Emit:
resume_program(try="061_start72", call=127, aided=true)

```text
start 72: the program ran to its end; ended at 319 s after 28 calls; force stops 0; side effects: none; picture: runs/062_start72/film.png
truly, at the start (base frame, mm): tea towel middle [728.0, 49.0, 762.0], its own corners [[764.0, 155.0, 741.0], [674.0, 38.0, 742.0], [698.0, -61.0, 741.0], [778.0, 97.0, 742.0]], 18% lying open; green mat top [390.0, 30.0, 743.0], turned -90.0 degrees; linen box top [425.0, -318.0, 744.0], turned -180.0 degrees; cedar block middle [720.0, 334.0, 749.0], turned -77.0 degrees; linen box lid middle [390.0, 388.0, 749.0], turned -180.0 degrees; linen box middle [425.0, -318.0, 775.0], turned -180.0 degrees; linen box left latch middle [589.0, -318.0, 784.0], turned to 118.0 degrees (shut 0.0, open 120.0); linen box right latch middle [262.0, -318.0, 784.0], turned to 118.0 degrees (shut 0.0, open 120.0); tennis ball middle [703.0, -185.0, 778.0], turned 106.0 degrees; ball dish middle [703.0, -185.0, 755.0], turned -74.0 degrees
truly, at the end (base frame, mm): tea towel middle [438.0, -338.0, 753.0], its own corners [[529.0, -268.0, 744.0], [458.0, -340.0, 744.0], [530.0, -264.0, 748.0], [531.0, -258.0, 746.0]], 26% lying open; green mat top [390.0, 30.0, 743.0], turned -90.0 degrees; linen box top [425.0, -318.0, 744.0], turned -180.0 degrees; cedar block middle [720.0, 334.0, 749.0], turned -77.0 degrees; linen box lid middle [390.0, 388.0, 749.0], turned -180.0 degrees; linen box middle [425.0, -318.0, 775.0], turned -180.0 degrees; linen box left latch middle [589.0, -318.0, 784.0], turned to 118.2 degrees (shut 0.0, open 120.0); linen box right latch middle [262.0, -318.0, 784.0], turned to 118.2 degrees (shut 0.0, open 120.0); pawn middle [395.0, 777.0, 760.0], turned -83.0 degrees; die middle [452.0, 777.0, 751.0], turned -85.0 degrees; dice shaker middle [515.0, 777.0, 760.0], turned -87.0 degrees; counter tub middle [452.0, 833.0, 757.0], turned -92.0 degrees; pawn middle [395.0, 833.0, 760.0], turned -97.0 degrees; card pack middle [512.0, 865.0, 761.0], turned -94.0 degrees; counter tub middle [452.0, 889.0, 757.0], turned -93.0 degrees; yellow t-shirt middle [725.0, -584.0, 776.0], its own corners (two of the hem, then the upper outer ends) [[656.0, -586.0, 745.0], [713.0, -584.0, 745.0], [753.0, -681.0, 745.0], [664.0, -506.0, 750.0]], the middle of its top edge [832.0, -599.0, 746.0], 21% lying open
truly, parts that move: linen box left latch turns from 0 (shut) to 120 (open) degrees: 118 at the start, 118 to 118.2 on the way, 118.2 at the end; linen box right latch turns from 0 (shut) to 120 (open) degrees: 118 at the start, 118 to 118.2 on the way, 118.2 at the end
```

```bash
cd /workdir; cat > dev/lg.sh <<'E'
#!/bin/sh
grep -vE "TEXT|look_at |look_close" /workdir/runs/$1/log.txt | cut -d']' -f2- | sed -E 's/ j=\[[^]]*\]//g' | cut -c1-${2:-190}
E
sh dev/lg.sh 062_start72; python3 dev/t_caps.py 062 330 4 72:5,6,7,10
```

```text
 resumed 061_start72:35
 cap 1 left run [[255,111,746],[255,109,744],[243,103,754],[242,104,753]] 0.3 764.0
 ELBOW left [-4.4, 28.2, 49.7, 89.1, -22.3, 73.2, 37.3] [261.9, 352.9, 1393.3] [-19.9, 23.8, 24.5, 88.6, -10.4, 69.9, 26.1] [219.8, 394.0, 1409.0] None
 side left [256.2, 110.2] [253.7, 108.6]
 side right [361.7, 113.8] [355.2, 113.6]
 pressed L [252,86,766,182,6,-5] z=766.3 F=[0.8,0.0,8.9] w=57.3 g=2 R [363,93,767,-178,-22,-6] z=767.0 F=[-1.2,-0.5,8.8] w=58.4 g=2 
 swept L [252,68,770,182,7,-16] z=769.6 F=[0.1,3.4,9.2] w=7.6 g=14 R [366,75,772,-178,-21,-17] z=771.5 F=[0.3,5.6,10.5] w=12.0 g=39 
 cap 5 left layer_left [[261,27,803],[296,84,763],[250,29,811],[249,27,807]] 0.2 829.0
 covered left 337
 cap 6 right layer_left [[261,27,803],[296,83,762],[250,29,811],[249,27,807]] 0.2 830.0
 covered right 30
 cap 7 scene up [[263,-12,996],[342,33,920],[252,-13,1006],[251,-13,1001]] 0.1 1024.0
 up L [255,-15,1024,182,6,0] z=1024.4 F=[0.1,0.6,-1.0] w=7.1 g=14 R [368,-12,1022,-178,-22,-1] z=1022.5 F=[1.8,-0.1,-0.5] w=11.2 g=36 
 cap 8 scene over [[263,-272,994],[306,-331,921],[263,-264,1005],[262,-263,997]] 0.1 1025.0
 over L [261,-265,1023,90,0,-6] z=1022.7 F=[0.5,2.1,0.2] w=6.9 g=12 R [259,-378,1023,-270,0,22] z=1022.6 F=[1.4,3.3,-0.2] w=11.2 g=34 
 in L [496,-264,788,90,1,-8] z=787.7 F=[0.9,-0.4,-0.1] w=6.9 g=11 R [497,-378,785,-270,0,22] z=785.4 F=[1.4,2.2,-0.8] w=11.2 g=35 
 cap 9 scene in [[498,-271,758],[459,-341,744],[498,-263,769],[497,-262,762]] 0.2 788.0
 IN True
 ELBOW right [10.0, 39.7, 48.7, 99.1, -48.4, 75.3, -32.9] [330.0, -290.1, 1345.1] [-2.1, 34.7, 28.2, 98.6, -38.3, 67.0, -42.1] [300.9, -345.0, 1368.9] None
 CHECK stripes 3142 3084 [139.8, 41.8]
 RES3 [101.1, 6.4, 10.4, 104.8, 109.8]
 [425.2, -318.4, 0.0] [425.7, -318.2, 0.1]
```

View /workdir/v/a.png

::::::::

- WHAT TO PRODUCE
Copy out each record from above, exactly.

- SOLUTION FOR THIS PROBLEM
Emit:
resume_program(try="061_start72", call=127, aided=true)

```text
start 72: the program ran to its end; ended at 319 s after 28 calls; force stops 0; side effects: none; picture: runs/062_start72/film.png
truly, at the start (base frame, mm): tea towel middle [728.0, 49.0, 762.0], its own corners [[764.0, 155.0, 741.0], [674.0, 38.0, 742.0], [698.0, -61.0, 741.0], [778.0, 97.0, 742.0]], 18% lying open; green mat top [390.0, 30.0, 743.0], turned -90.0 degrees; linen box top [425.0, -318.0, 744.0], turned -180.0 degrees; cedar block middle [720.0, 334.0, 749.0], turned -77.0 degrees; linen box lid middle [390.0, 388.0, 749.0], turned -180.0 degrees; linen box middle [425.0, -318.0, 775.0], turned -180.0 degrees; linen box left latch middle [589.0, -318.0, 784.0], turned to 118.0 degrees (shut 0.0, open 120.0); linen box right latch middle [262.0, -318.0, 784.0], turned to 118.0 degrees (shut 0.0, open 120.0); tennis ball middle [703.0, -185.0, 778.0], turned 106.0 degrees; ball dish middle [703.0, -185.0, 755.0], turned -74.0 degrees
truly, at the end (base frame, mm): tea towel middle [438.0, -338.0, 753.0], its own corners [[529.0, -268.0, 744.0], [458.0, -340.0, 744.0], [530.0, -264.0, 748.0], [531.0, -258.0, 746.0]], 26% lying open; green mat top [390.0, 30.0, 743.0], turned -90.0 degrees; linen box top [425.0, -318.0, 744.0], turned -180.0 degrees; cedar block middle [720.0, 334.0, 749.0], turned -77.0 degrees; linen box lid middle [390.0, 388.0, 749.0], turned -180.0 degrees; linen box middle [425.0, -318.0, 775.0], turned -180.0 degrees; linen box left latch middle [589.0, -318.0, 784.0], turned to 118.2 degrees (shut 0.0, open 120.0); linen box right latch middle [262.0, -318.0, 784.0], turned to 118.2 degrees (shut 0.0, open 120.0); pawn middle [395.0, 777.0, 760.0], turned -83.0 degrees; die middle [452.0, 777.0, 751.0], turned -85.0 degrees; dice shaker middle [515.0, 777.0, 760.0], turned -87.0 degrees; counter tub middle [452.0, 833.0, 757.0], turned -92.0 degrees; pawn middle [395.0, 833.0, 760.0], turned -97.0 degrees; card pack middle [512.0, 865.0, 761.0], turned -94.0 degrees; counter tub middle [452.0, 889.0, 757.0], turned -93.0 degrees; yellow t-shirt middle [725.0, -584.0, 776.0], its own corners (two of the hem, then the upper outer ends) [[656.0, -586.0, 745.0], [713.0, -584.0, 745.0], [753.0, -681.0, 745.0], [664.0, -506.0, 750.0]], the middle of its top edge [832.0, -599.0, 746.0], 21% lying open
truly, parts that move: linen box left latch turns from 0 (shut) to 120 (open) degrees: 118 at the start, 118 to 118.2 on the way, 118.2 at the end; linen box right latch turns from 0 (shut) to 120 (open) degrees: 118 at the start, 118 to 118.2 on the way, 118.2 at the end
```

```bash
cd /workdir; cat > dev/lg.sh <<'E'
#!/bin/sh
grep -vE "TEXT|look_at |look_close" /workdir/runs/$1/log.txt | cut -d']' -f2- | sed -E 's/ j=\[[^]]*\]//g' | cut -c1-${2:-190}
E
sh dev/lg.sh 062_start72; python3 dev/t_caps.py 062 330 4 72:5,6,7,10
```

```text
 resumed 061_start72:35
 cap 1 left run [[255,111,746],[255,109,744],[243,103,754],[242,104,753]] 0.3 764.0
 ELBOW left [-4.4, 28.2, 49.7, 89.1, -22.3, 73.2, 37.3] [261.9, 352.9, 1393.3] [-19.9, 23.8, 24.5, 88.6, -10.4, 69.9, 26.1] [219.8, 394.0, 1409.0] None
 side left [256.2, 110.2] [253.7, 108.6]
 side right [361.7, 113.8] [355.2, 113.6]
 pressed L [252,86,766,182,6,-5] z=766.3 F=[0.8,0.0,8.9] w=57.3 g=2 R [363,93,767,-178,-22,-6] z=767.0 F=[-1.2,-0.5,8.8] w=58.4 g=2 
 swept L [252,68,770,182,7,-16] z=769.6 F=[0.1,3.4,9.2] w=7.6 g=14 R [366,75,772,-178,-21,-17] z=771.5 F=[0.3,5.6,10.5] w=12.0 g=39 
 cap 5 left layer_left [[261,27,803],[296,84,763],[250,29,811],[249,27,807]] 0.2 829.0
 covered left 337
 cap 6 right layer_left [[261,27,803],[296,83,762],[250,29,811],[249,27,807]] 0.2 830.0
 covered right 30
 cap 7 scene up [[263,-12,996],[342,33,920],[252,-13,1006],[251,-13,1001]] 0.1 1024.0
 up L [255,-15,1024,182,6,0] z=1024.4 F=[0.1,0.6,-1.0] w=7.1 g=14 R [368,-12,1022,-178,-22,-1] z=1022.5 F=[1.8,-0.1,-0.5] w=11.2 g=36 
 cap 8 scene over [[263,-272,994],[306,-331,921],[263,-264,1005],[262,-263,997]] 0.1 1025.0
 over L [261,-265,1023,90,0,-6] z=1022.7 F=[0.5,2.1,0.2] w=6.9 g=12 R [259,-378,1023,-270,0,22] z=1022.6 F=[1.4,3.3,-0.2] w=11.2 g=34 
 in L [496,-264,788,90,1,-8] z=787.7 F=[0.9,-0.4,-0.1] w=6.9 g=11 R [497,-378,785,-270,0,22] z=785.4 F=[1.4,2.2,-0.8] w=11.2 g=35 
 cap 9 scene in [[498,-271,758],[459,-341,744],[498,-263,769],[497,-262,762]] 0.2 788.0
 IN True
 ELBOW right [10.0, 39.7, 48.7, 99.1, -48.4, 75.3, -32.9] [330.0, -290.1, 1345.1] [-2.1, 34.7, 28.2, 98.6, -38.3, 67.0, -42.1] [300.9, -345.0, 1368.9] None
 CHECK stripes 3142 3084 [139.8, 41.8]
 RES3 [101.1, 6.4, 10.4, 104.8, 109.8]
 [425.2, -318.4, 0.0] [425.7, -318.2, 0.1]
```

View /workdir/v/a.png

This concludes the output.